GenderCC Southern Africa – Women for Climate Justice is a non-governmental organization registered in South Africa in 2010 that is working with women, gender activists, civil society organizations and gender & climate experts from the Southern African region working for women’s rights, gender equality and climate justice. GenderCC Southern Africa is part of the GenderCC-International, a network serviced by the organization of the same name, a not-for-profit charitable organization based in Berlin, Germany. GenderCC S.A. has evolved in the context of the global climate change process but its activities, connections and learnings include women and gender experts at all levels (local, provincial, national, regional and International), as well as in policy, research and practical project implementation and capacity building of local community’s in Agroecology.

 

GenderCC S.A. has been working on different projects that focuses on Climate Change, Gender Equality and environmental sustainability, Resilient Agricultural Practices and Food Security with rural & local communities in all the nine provinces of South Africa as well as the peri-urban and urban parts of the Gauteng Province of South Africa, Zimbabwe and Mozambique.
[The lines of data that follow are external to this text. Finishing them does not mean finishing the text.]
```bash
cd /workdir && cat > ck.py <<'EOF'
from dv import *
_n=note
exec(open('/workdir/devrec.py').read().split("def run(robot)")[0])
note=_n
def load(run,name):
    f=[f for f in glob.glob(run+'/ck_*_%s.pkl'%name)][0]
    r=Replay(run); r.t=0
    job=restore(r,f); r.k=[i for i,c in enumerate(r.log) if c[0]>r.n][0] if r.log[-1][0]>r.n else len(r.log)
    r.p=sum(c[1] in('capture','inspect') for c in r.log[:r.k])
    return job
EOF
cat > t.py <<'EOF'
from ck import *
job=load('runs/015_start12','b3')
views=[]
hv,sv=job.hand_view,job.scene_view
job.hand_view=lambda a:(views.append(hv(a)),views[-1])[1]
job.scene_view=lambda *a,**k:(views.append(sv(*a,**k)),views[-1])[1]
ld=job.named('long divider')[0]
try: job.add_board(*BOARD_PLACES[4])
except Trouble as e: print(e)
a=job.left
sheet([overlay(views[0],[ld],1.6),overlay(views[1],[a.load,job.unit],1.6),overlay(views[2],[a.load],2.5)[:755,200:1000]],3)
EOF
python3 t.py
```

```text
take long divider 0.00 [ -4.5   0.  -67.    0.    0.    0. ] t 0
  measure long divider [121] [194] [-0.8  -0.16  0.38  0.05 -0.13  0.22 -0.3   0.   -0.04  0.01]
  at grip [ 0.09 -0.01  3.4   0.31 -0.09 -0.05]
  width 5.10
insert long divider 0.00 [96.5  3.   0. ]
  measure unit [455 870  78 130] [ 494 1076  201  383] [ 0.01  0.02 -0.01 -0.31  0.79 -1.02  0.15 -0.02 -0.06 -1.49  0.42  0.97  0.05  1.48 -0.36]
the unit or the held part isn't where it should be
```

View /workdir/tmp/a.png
The organization contributed extensively to the South African National Climate Change Response Policy in 2010 where it partnered with various gender and environmental organizations to integrate gender in the Policy Framework.

www.gendercc.org.za

 

SAFL

 

The Southern Africa Food Lab (Food Lab) is a multi-stakeholder initiative that brings together food systems actors to identify and pilot innovative means to achieve long-term changes to the food system through the use of collaborative learning and facilitation. Over the past decade, the Food Lab has successfully facilitated collaboration and dialogue, not just raising awareness, but effectively catalysing action to foster innovations and experimental action towards a thriving, just and sustainable food system. Building on a wide network, from local grassroots organisations to international communities of practice, it brings together diverse, influential actors in regional food systems to respond to systemic challenges in creative ways and to inspire change in how we think about and act on complex social problems in food systems. In essence, this is distilled into “dialogue into action” to drive food system transformation.

 

Housed at Stellenbosch University in the Western Cape of South Africa, the Food Lab is governed by an Advisory Board of unprecedented diversity in the region, comprising stakeholders from corporate, grassroots, NGO, academic, and government sectors, working together to transform the food system from farm to table. They ensure that the design and facilitation of Food Lab processes create spaces to enable transformation by generating innovations that challenge and change existing roles and routines, power dynamics, relations among groups and networks, resource flows, as well as meaning and values across different contexts and scales. The social innovations that emerge are based on emergent ideas coupled with new relationships and commitment.